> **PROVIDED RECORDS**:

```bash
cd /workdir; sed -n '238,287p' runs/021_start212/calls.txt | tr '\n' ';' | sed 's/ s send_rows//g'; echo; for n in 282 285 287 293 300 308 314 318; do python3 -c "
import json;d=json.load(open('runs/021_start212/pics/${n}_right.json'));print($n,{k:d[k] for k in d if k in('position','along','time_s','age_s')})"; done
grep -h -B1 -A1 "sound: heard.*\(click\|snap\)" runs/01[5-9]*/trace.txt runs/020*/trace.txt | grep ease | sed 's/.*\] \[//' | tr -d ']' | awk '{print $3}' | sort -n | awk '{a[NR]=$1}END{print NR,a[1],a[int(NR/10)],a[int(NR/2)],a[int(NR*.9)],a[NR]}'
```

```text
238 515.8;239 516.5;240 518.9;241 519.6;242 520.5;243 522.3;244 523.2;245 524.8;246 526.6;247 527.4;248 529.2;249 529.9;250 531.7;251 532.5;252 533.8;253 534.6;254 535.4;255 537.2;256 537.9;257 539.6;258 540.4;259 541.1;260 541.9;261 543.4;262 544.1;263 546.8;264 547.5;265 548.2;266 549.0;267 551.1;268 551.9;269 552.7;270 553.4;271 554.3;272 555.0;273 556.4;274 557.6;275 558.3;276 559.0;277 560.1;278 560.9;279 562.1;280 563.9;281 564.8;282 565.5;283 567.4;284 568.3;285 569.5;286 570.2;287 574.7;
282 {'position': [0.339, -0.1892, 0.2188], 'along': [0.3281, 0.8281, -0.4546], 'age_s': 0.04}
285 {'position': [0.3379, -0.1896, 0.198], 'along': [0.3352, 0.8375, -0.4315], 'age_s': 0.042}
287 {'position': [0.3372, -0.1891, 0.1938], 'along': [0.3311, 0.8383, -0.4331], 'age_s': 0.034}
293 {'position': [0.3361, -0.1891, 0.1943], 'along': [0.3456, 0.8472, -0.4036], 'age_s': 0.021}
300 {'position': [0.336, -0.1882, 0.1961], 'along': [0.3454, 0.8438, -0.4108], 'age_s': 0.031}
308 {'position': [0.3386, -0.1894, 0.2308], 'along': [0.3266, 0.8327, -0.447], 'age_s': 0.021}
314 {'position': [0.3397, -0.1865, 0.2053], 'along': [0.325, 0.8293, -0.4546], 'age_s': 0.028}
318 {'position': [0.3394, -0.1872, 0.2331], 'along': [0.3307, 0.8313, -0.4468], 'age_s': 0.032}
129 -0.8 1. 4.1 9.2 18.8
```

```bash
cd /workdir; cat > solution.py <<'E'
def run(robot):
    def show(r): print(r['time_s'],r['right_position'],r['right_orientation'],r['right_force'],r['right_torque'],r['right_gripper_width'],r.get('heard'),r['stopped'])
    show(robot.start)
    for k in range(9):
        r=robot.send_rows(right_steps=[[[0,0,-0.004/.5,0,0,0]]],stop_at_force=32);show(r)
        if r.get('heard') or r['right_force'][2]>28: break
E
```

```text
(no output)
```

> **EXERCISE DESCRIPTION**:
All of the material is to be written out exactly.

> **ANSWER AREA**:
```bash
cd /workdir; sed -n '238,287p' runs/021_start212/calls.txt | tr '\n' ';' | sed 's/ s send_rows//g'; echo; for n in 282 285 287 293 300 308 314 318; do python3 -c "
import json;d=json.load(open('runs/021_start212/pics/${n}_right.json'));print($n,{k:d[k] for k in d if k in('position','along','time_s','age_s')})"; done
grep -h -B1 -A1 "sound: heard.*\(click\|snap\)" runs/01[5-9]*/trace.txt runs/020*/trace.txt | grep ease | sed 's/.*\] \[//' | tr -d ']' | awk '{print $3}' | sort -n | awk '{a[NR]=$1}END{print NR,a[1],a[int(NR/10)],a[int(NR/2)],a[int(NR*.9)],a[NR]}'
```

```text
238 515.8;239 516.5;240 518.9;241 519.6;242 520.5;243 522.3;244 523.2;245 524.8;246 526.6;247 527.4;248 529.2;249 529.9;250 531.7;251 532.5;252 533.8;253 534.6;254 535.4;255 537.2;256 537.9;257 539.6;258 540.4;259 541.1;260 541.9;261 543.4;262 544.1;263 546.8;264 547.5;265 548.2;266 549.0;267 551.1;268 551.9;269 552.7;270 553.4;271 554.3;272 555.0;273 556.4;274 557.6;275 558.3;276 559.0;277 560.1;278 560.9;279 562.1;280 563.9;281 564.8;282 565.5;283 567.4;284 568.3;285 569.5;286 570.2;287 574.7;
282 {'position': [0.339, -0.1892, 0.2188], 'along': [0.3281, 0.8281, -0.4546], 'age_s': 0.04}
285 {'position': [0.3379, -0.1896, 0.198], 'along': [0.3352, 0.8375, -0.4315], 'age_s': 0.042}
287 {'position': [0.3372, -0.1891, 0.1938], 'along': [0.3311, 0.8383, -0.4331], 'age_s': 0.034}
293 {'position': [0.3361, -0.1891, 0.1943], 'along': [0.3456, 0.8472, -0.4036], 'age_s': 0.021}
300 {'position': [0.336, -0.1882, 0.1961], 'along': [0.3454, 0.8438, -0.4108], 'age_s': 0.031}
308 {'position': [0.3386, -0.1894, 0.2308], 'along': [0.3266, 0.8327, -0.447], 'age_s': 0.021}
314 {'position': [0.3397, -0.1865, 0.2053], 'along': [0.325, 0.8293, -0.4546], 'age_s': 0.028}
318 {'position': [0.3394, -0.1872, 0.2331], 'along': [0.3307, 0.8313, -0.4468], 'age_s': 0.032}
129 -0.8 1. 4.1 9.2 18.8
```

```bash
cd /workdir; cat > solution.py <<'E'
def run(robot):
    def show(r): print(r['time_s'],r['right_position'],r['right_orientation'],r['right_force'],r['right_torque'],r['right_gripper_width'],r.get('heard'),r['stopped'])
    show(robot.start)
    for k in range(9):
        r=robot.send_rows(right_steps=[[[0,0,-0.004/.5,0,0,0]]],stop_at_force=32);show(r)
        if r.get('heard') or r['right_force'][2]>28: break
E
```

```text
(no output)
```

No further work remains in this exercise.